L'enquête du HCP met en évidence la vulnérabilité de la population âgée. Faiblesse du système de retraite, manque de couverture médicale...une situation qui risque de peser lourd sur l'équilibre socio-économique du pays.
Triste contat. Le Haut commissariat au plan a présenté hier à Rabat les résultats de l'enquête nationale menée en 2006 auprès de 3.000 personnes âgées de 60 ans et plus. Les chiffres et les données rendus publics sont même alarmants, une situation qui n'augure rien d'exaltant d'ici 2030, année à laquelle l'effectif des personnes âgées est estimé, selon les projections du HCP, à 5,8 millions, soit 15,4% de la population totale, aul ieu de 8% en 2006. Quel est le profil de cette population et quelle place occupe-t-elle actuellement dans le paysage social marocain? L'étude, réalisée pour évaluer le poids de ce pan de la société sur l'équilibre socio-économique du pays, révèle que 52,4% de cette population résident en milieu urbain. Les femmes représentent 52,2% contre 47,8%d'hommes.L'analphabétisme est encore très répandu chez les Marocains et Marocaines âgées. Malgré les efforts d'alphabétisation déployés par le Maroc en faveur des adultes, 83% des personnes âgées ne savent ni lire ni écrire. La majorité de ces personnes (92%) est issue du milieu rural et les femmes sont les plus touchées avec 94,5%. Pis encore. 50% de ceux qui auront plus de 60 ans en 2030 n'ont aujourd'hui aucun niveau d'instruction.
Une situation qui risque de peser lourd sur les indicateurs de développement du Maroc. Par ailleurs, il ressort de l'étude que les hommes âgés se marient, même à un âge très avancé, avec des femmes beaucoup plus jeunes et se remarient plus que les femmes. 90,1 % ont encore leur conjointe parmi les 70-74 ans et 83,3 % parmi les 75 ans et plus. En revanche, les femmes finissent leur vie plus fréquemment seules en tant que veuves. 60,3% des femmes âgées entre 70 et 74 ans souffrent de cette situation. Par ailleurs, selon le département d'Ahmed Lahlimi, la santé de nos «vieux» et «vieilles» est très inquiétante. La majorité souffre de maladies chroniques nécessitant un traitement prolongé. Faute de moyens financiers, 62,8% des femmes et 55,1% des hommes malades n'accèdent pas aux soins de santé. Le manque de couverture médicale aggrave leur situation précaire. 86,7% des personnes âgées n'ont aucune couverture médicale, dont 77,6% dans l'urbain et 96,8% dans le rural. L'enquête confirme également la faible couverture par le régime de retraite. Alors que la couverture sociale des personnes âgées s'étend à toute la population dans certains pays développés, de nombreuses franges en sont exclues dans les pays en développement, se limitant, principalement,à une partie des ex-salariés et leur famille. Selon les données de l'enquête, 16,l%des Marocains de 60 ans et plus ont déclaré recevoir une pension de retraite. Les femmes sont les plus pénalisées par ce système. A peine 3% de femmes en bénéficient contre 30,4% des hommes.

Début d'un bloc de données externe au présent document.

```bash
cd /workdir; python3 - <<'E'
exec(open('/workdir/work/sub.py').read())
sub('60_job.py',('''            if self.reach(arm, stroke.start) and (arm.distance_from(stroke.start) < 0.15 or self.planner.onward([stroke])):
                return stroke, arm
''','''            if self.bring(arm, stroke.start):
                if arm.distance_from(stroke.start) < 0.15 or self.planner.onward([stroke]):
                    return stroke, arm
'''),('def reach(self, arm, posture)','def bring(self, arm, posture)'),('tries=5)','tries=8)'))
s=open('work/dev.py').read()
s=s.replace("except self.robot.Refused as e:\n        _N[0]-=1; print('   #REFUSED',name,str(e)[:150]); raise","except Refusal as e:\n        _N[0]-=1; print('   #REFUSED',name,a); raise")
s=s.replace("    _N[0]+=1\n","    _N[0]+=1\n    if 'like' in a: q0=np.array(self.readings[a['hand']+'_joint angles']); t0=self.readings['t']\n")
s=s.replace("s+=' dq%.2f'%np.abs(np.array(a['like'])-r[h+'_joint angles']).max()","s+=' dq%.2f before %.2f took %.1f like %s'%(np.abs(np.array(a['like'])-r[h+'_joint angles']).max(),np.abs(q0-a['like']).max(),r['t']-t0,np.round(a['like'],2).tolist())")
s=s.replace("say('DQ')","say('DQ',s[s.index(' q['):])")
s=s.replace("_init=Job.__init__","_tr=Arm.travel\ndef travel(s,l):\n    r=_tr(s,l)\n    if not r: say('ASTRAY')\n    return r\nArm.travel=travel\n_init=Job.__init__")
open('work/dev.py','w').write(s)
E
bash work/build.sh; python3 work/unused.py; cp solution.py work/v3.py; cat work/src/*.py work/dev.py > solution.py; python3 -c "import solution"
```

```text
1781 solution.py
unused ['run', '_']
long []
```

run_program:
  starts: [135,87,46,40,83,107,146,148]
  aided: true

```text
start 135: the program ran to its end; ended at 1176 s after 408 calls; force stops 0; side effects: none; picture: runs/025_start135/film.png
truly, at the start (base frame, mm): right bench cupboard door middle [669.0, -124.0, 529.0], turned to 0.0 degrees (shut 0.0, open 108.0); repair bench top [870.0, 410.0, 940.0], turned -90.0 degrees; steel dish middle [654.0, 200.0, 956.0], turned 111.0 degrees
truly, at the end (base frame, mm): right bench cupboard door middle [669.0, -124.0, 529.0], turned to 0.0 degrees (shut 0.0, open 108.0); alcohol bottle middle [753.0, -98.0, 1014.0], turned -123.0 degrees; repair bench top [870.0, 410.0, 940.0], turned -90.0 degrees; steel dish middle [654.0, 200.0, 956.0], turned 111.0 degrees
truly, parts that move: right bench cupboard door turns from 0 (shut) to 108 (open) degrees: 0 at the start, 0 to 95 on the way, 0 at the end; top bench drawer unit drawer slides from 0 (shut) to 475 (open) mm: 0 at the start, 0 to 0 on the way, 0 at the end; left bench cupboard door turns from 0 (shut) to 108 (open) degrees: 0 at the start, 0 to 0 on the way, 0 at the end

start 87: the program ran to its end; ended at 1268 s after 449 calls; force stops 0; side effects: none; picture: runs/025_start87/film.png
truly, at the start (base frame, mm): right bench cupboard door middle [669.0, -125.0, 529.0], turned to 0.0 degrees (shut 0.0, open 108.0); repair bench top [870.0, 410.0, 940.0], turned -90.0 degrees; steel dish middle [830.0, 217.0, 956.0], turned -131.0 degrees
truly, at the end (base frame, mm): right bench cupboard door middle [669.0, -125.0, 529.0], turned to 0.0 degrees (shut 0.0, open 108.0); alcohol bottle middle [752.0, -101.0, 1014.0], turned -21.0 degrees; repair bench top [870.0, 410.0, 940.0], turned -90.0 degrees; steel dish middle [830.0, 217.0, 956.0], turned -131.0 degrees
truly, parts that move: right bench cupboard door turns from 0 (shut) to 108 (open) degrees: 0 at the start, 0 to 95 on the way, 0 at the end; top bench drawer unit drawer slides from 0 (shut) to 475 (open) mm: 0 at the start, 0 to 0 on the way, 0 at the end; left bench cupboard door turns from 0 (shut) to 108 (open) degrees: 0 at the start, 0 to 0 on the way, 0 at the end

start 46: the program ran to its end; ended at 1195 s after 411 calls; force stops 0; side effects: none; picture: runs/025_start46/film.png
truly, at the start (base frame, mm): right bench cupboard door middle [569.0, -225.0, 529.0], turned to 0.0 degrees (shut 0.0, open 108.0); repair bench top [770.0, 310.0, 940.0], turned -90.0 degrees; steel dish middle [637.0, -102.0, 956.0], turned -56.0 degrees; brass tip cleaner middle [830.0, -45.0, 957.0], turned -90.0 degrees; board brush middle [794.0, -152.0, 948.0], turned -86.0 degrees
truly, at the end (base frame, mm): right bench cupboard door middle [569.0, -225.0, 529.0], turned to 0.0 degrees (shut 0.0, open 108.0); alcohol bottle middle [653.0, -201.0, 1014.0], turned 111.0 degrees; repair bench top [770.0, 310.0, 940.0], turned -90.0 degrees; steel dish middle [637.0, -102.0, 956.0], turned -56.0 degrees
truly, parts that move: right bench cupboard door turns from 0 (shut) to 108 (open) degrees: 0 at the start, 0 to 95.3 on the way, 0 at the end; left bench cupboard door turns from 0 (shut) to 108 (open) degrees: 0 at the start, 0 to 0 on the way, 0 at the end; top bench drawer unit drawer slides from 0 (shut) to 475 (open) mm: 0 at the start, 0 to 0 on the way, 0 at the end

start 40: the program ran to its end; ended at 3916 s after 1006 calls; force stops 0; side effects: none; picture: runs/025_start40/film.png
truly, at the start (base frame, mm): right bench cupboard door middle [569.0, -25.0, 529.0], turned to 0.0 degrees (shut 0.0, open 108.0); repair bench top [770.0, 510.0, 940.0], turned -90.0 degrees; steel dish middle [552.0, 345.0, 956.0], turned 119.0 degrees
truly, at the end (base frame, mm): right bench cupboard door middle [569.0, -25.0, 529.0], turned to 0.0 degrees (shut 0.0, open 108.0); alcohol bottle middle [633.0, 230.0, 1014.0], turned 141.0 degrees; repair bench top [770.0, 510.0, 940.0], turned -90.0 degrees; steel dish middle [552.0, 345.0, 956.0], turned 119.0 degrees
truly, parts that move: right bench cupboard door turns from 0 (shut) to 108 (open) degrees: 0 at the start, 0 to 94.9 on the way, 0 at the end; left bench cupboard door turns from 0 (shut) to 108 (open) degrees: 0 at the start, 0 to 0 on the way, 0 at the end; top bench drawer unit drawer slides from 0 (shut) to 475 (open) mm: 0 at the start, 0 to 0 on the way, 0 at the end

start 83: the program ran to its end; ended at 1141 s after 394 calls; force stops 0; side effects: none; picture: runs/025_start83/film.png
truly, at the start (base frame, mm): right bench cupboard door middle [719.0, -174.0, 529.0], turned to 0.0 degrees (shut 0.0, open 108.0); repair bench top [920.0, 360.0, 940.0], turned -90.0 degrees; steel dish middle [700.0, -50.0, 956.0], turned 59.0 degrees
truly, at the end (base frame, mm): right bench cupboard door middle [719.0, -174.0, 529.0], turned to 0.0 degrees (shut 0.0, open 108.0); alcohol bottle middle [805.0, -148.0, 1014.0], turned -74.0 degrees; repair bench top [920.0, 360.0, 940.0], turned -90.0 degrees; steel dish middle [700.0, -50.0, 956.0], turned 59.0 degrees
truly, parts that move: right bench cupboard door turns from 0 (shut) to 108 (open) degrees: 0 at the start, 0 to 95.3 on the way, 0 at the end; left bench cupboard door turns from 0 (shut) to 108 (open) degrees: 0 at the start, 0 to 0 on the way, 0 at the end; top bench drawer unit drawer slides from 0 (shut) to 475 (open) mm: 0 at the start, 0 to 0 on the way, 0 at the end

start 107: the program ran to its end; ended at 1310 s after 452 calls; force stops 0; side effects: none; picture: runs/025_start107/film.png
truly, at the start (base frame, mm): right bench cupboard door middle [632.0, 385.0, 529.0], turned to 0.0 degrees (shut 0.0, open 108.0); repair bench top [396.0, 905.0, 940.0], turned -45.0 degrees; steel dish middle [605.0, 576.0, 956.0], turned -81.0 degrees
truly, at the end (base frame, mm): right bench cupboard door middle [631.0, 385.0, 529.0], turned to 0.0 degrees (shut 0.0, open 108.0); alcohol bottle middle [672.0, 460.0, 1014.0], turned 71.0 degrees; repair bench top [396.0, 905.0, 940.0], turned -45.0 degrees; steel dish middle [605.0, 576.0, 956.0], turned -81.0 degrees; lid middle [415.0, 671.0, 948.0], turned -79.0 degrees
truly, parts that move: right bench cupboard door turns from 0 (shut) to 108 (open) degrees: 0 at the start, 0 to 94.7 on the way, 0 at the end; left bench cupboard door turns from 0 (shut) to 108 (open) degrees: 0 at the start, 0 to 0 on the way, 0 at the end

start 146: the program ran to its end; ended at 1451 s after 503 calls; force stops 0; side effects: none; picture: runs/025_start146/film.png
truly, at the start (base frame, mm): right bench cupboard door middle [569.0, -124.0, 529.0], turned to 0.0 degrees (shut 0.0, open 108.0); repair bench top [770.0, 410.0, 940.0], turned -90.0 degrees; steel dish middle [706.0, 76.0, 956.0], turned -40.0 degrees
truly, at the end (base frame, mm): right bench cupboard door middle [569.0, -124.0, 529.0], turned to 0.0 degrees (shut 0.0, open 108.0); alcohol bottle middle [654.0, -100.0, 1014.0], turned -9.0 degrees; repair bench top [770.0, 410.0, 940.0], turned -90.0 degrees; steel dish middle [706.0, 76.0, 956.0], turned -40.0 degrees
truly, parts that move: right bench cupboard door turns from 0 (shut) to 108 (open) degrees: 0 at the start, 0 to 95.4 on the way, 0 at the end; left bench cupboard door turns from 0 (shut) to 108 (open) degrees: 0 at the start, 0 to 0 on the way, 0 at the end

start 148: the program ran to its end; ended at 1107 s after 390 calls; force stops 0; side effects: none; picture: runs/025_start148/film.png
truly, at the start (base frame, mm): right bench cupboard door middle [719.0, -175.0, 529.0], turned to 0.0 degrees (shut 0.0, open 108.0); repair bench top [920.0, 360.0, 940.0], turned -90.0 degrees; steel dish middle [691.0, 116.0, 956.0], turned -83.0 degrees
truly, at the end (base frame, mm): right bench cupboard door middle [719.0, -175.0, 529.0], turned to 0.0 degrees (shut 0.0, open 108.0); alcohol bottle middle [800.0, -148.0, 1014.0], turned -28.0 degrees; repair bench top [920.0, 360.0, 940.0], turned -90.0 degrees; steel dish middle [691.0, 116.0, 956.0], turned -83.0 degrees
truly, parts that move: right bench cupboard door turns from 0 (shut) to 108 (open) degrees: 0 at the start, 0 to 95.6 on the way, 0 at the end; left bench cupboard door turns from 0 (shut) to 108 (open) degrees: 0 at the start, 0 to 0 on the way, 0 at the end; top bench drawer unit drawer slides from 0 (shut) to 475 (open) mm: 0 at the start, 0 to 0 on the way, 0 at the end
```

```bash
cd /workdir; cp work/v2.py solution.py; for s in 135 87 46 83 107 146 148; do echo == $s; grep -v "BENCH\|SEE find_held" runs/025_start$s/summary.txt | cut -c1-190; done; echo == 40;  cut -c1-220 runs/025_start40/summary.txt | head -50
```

Face au faible rôle des institutions spécialisées de protection sociale, la majorité des Marocains âgés sont pris en charge par la famille. 77,5% de cette population reçoivent une aide matérielle de leurs proches, notamment de leurs enfants. Cependant, les enquêteurs soulignent que la solidarité familiale n'est plus à sens unique. Les personnes âgées aident également à leur tour la famille : 46,9% de personnes sont plutôt des pourvoyeuses d'aides, en espèce ou en nature, avec 65,9% pour les hommes et 29,5% pour les femmes. 60,6% des femmes âgées participent aux travaux domestiques. En somme, ces données mettent en évidence la fragilité de cette population. Le HCP souligne l'urgence de mettre en œuvre dès à présent, des politiques de nature à faciliter la transition vers une société vieillissante où vivent plusieurs générations, ayant chacune la place qui lui revient. Sachant que la proportion des moins de 15 ans passerait de 31% en 2004 à 24,1% en 2020 pour chuter à près de 20,9% à l'horizon 2030, Ahmed Lahlimi recommande de renforcer l'investissement dans l'éducation-formation pour favoriser l'insertion des jeunes dans le marché de l'emploi. A noter que les personnes considérées comme jeunes aujourd'hui seront des vieux en 2030. Pour Ahmed Lahlimi, la solidarité familiale ne doit pas se substituer à l'action publique.